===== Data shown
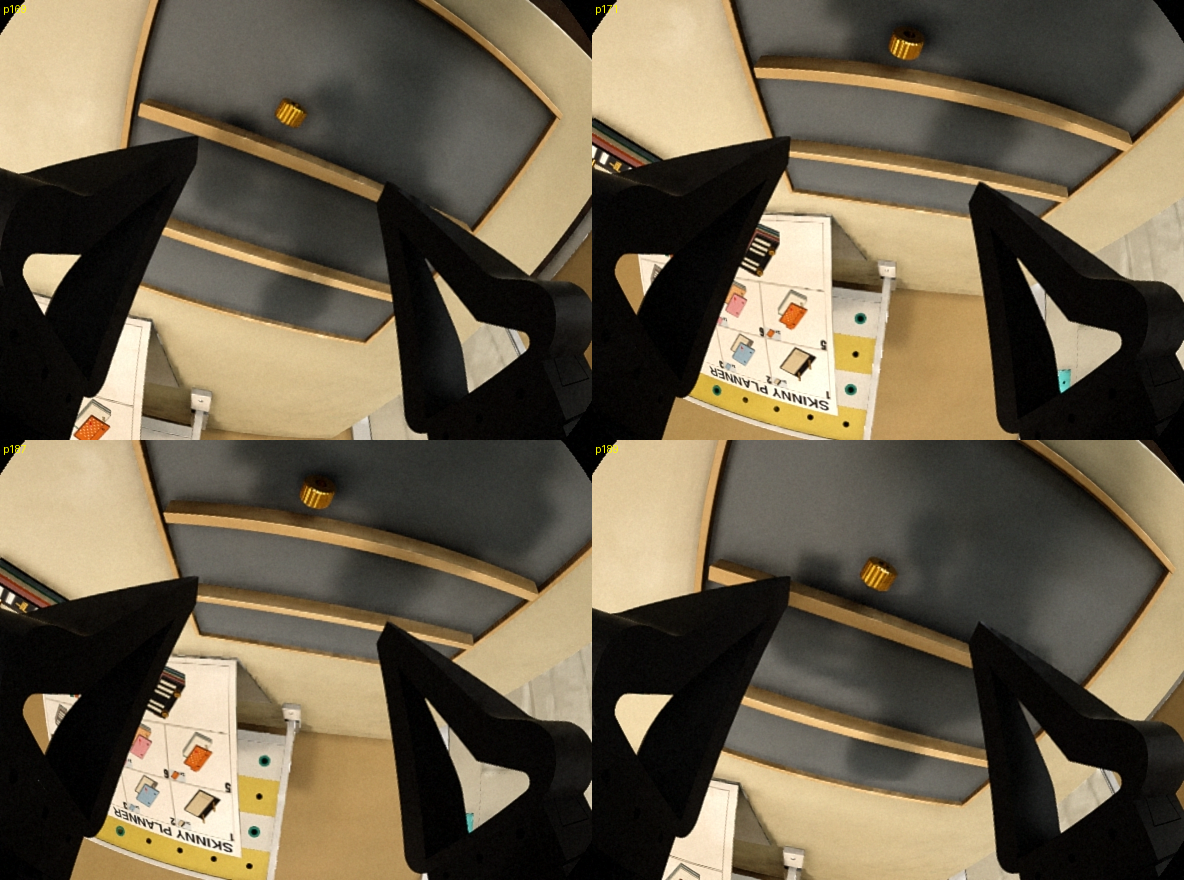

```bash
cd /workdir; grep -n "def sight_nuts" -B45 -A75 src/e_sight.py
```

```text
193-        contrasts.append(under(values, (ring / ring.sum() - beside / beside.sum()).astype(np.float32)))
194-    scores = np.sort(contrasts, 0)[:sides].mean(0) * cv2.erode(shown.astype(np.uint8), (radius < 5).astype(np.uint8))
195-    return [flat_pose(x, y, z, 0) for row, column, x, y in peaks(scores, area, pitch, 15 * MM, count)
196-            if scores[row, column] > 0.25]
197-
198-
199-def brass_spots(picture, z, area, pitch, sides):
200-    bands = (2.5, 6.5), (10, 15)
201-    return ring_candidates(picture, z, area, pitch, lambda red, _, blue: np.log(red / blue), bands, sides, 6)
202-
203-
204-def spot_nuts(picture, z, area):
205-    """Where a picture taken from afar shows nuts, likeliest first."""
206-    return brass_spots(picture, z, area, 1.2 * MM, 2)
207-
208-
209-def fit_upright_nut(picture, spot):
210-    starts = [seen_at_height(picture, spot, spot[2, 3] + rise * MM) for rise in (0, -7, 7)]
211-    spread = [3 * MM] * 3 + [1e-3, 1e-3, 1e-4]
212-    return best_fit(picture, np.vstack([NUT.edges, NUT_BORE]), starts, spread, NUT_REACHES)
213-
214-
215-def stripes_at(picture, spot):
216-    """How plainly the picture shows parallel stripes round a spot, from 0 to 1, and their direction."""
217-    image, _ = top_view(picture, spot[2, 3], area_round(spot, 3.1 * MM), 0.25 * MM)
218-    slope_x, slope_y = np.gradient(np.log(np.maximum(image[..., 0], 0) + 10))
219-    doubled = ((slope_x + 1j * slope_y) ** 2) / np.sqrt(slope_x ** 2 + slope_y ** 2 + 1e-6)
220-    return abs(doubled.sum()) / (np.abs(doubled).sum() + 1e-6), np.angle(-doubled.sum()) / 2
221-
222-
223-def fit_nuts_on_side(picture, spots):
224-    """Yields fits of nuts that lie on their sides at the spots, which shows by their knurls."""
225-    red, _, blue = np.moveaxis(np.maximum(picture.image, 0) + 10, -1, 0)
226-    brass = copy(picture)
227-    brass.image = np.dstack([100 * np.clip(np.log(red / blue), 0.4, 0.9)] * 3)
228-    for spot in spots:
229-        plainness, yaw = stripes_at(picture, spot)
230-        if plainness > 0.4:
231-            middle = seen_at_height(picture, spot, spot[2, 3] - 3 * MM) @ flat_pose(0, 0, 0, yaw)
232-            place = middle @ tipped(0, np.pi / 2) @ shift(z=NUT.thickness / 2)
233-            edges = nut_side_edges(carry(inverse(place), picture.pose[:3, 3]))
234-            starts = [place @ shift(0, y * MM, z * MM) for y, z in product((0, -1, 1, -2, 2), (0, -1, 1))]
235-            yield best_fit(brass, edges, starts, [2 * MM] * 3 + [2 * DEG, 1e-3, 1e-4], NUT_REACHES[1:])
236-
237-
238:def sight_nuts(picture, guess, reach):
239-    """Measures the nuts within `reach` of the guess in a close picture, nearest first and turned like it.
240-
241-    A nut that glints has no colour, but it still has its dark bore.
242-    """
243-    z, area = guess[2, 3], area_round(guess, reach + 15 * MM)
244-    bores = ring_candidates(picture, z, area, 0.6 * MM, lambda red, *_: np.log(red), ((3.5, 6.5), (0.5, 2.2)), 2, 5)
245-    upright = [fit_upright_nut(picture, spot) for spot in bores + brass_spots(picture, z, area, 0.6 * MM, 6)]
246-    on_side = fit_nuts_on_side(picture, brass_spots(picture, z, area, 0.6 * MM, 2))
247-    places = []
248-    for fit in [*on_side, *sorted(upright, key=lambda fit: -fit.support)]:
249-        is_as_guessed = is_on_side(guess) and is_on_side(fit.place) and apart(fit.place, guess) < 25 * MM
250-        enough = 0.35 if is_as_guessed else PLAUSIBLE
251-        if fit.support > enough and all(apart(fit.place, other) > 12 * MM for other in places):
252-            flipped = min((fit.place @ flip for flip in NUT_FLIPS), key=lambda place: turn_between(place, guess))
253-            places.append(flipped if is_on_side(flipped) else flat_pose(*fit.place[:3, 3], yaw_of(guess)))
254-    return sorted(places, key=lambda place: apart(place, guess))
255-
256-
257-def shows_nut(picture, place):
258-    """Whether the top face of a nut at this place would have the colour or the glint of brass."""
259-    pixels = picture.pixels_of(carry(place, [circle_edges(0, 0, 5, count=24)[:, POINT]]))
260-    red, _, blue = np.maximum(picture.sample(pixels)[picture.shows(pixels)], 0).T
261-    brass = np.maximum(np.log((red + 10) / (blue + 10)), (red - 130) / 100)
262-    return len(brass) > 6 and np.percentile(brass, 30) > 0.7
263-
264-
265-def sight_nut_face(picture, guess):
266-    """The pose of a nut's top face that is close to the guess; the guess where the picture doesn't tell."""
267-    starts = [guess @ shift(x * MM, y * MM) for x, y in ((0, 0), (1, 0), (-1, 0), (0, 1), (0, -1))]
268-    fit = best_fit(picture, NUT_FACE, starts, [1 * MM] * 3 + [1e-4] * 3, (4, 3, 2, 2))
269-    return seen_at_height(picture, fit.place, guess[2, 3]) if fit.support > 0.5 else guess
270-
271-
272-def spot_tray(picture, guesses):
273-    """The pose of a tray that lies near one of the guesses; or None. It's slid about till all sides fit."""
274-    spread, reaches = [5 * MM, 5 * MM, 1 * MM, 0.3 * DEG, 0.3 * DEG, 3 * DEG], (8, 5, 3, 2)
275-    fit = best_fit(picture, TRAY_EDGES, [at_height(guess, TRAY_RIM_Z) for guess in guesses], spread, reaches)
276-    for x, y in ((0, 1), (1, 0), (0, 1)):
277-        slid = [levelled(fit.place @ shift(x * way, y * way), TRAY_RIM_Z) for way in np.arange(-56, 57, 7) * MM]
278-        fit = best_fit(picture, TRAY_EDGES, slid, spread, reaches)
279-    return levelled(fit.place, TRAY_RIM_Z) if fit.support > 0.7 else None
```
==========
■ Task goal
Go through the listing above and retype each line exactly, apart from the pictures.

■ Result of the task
```bash
cd /workdir; grep -n "def sight_nuts" -B45 -A75 src/e_sight.py
```

```text
193-        contrasts.append(under(values, (ring / ring.sum() - beside / beside.sum()).astype(np.float32)))
194-    scores = np.sort(contrasts, 0)[:sides].mean(0) * cv2.erode(shown.astype(np.uint8), (radius < 5).astype(np.uint8))
195-    return [flat_pose(x, y, z, 0) for row, column, x, y in peaks(scores, area, pitch, 15 * MM, count)
196-            if scores[row, column] > 0.25]
197-
198-
199-def brass_spots(picture, z, area, pitch, sides):
200-    bands = (2.5, 6.5), (10, 15)
201-    return ring_candidates(picture, z, area, pitch, lambda red, _, blue: np.log(red / blue), bands, sides, 6)
202-
203-
204-def spot_nuts(picture, z, area):
205-    """Where a picture taken from afar shows nuts, likeliest first."""
206-    return brass_spots(picture, z, area, 1.2 * MM, 2)
207-
208-
209-def fit_upright_nut(picture, spot):
210-    starts = [seen_at_height(picture, spot, spot[2, 3] + rise * MM) for rise in (0, -7, 7)]
211-    spread = [3 * MM] * 3 + [1e-3, 1e-3, 1e-4]
212-    return best_fit(picture, np.vstack([NUT.edges, NUT_BORE]), starts, spread, NUT_REACHES)
213-
214-
215-def stripes_at(picture, spot):
216-    """How plainly the picture shows parallel stripes round a spot, from 0 to 1, and their direction."""
217-    image, _ = top_view(picture, spot[2, 3], area_round(spot, 3.1 * MM), 0.25 * MM)
218-    slope_x, slope_y = np.gradient(np.log(np.maximum(image[..., 0], 0) + 10))
219-    doubled = ((slope_x + 1j * slope_y) ** 2) / np.sqrt(slope_x ** 2 + slope_y ** 2 + 1e-6)
220-    return abs(doubled.sum()) / (np.abs(doubled).sum() + 1e-6), np.angle(-doubled.sum()) / 2
221-
222-
223-def fit_nuts_on_side(picture, spots):
224-    """Yields fits of nuts that lie on their sides at the spots, which shows by their knurls."""
225-    red, _, blue = np.moveaxis(np.maximum(picture.image, 0) + 10, -1, 0)
226-    brass = copy(picture)
227-    brass.image = np.dstack([100 * np.clip(np.log(red / blue), 0.4, 0.9)] * 3)
228-    for spot in spots:
229-        plainness, yaw = stripes_at(picture, spot)
230-        if plainness > 0.4:
231-            middle = seen_at_height(picture, spot, spot[2, 3] - 3 * MM) @ flat_pose(0, 0, 0, yaw)
232-            place = middle @ tipped(0, np.pi / 2) @ shift(z=NUT.thickness / 2)
233-            edges = nut_side_edges(carry(inverse(place), picture.pose[:3, 3]))
234-            starts = [place @ shift(0, y * MM, z * MM) for y, z in product((0, -1, 1, -2, 2), (0, -1, 1))]
235-            yield best_fit(brass, edges, starts, [2 * MM] * 3 + [2 * DEG, 1e-3, 1e-4], NUT_REACHES[1:])
236-
237-
238:def sight_nuts(picture, guess, reach):
239-    """Measures the nuts within `reach` of the guess in a close picture, nearest first and turned like it.
240-
241-    A nut that glints has no colour, but it still has its dark bore.
242-    """
243-    z, area = guess[2, 3], area_round(guess, reach + 15 * MM)
244-    bores = ring_candidates(picture, z, area, 0.6 * MM, lambda red, *_: np.log(red), ((3.5, 6.5), (0.5, 2.2)), 2, 5)
245-    upright = [fit_upright_nut(picture, spot) for spot in bores + brass_spots(picture, z, area, 0.6 * MM, 6)]
246-    on_side = fit_nuts_on_side(picture, brass_spots(picture, z, area, 0.6 * MM, 2))
247-    places = []
248-    for fit in [*on_side, *sorted(upright, key=lambda fit: -fit.support)]:
249-        is_as_guessed = is_on_side(guess) and is_on_side(fit.place) and apart(fit.place, guess) < 25 * MM
250-        enough = 0.35 if is_as_guessed else PLAUSIBLE
251-        if fit.support > enough and all(apart(fit.place, other) > 12 * MM for other in places):
252-            flipped = min((fit.place @ flip for flip in NUT_FLIPS), key=lambda place: turn_between(place, guess))
253-            places.append(flipped if is_on_side(flipped) else flat_pose(*fit.place[:3, 3], yaw_of(guess)))
254-    return sorted(places, key=lambda place: apart(place, guess))
255-
256-
257-def shows_nut(picture, place):
258-    """Whether the top face of a nut at this place would have the colour or the glint of brass."""
259-    pixels = picture.pixels_of(carry(place, [circle_edges(0, 0, 5, count=24)[:, POINT]]))
260-    red, _, blue = np.maximum(picture.sample(pixels)[picture.shows(pixels)], 0).T
261-    brass = np.maximum(np.log((red + 10) / (blue + 10)), (red - 130) / 100)
262-    return len(brass) > 6 and np.percentile(brass, 30) > 0.7
263-
264-
265-def sight_nut_face(picture, guess):
266-    """The pose of a nut's top face that is close to the guess; the guess where the picture doesn't tell."""
267-    starts = [guess @ shift(x * MM, y * MM) for x, y in ((0, 0), (1, 0), (-1, 0), (0, 1), (0, -1))]
268-    fit = best_fit(picture, NUT_FACE, starts, [1 * MM] * 3 + [1e-4] * 3, (4, 3, 2, 2))
269-    return seen_at_height(picture, fit.place, guess[2, 3]) if fit.support > 0.5 else guess
270-
271-
272-def spot_tray(picture, guesses):
273-    """The pose of a tray that lies near one of the guesses; or None. It's slid about till all sides fit."""
274-    spread, reaches = [5 * MM, 5 * MM, 1 * MM, 0.3 * DEG, 0.3 * DEG, 3 * DEG], (8, 5, 3, 2)
275-    fit = best_fit(picture, TRAY_EDGES, [at_height(guess, TRAY_RIM_Z) for guess in guesses], spread, reaches)
276-    for x, y in ((0, 1), (1, 0), (0, 1)):
277-        slid = [levelled(fit.place @ shift(x * way, y * way), TRAY_RIM_Z) for way in np.arange(-56, 57, 7) * MM]
278-        fit = best_fit(picture, TRAY_EDGES, slid, spread, reaches)
279-    return levelled(fit.place, TRAY_RIM_Z) if fit.support > 0.7 else None
```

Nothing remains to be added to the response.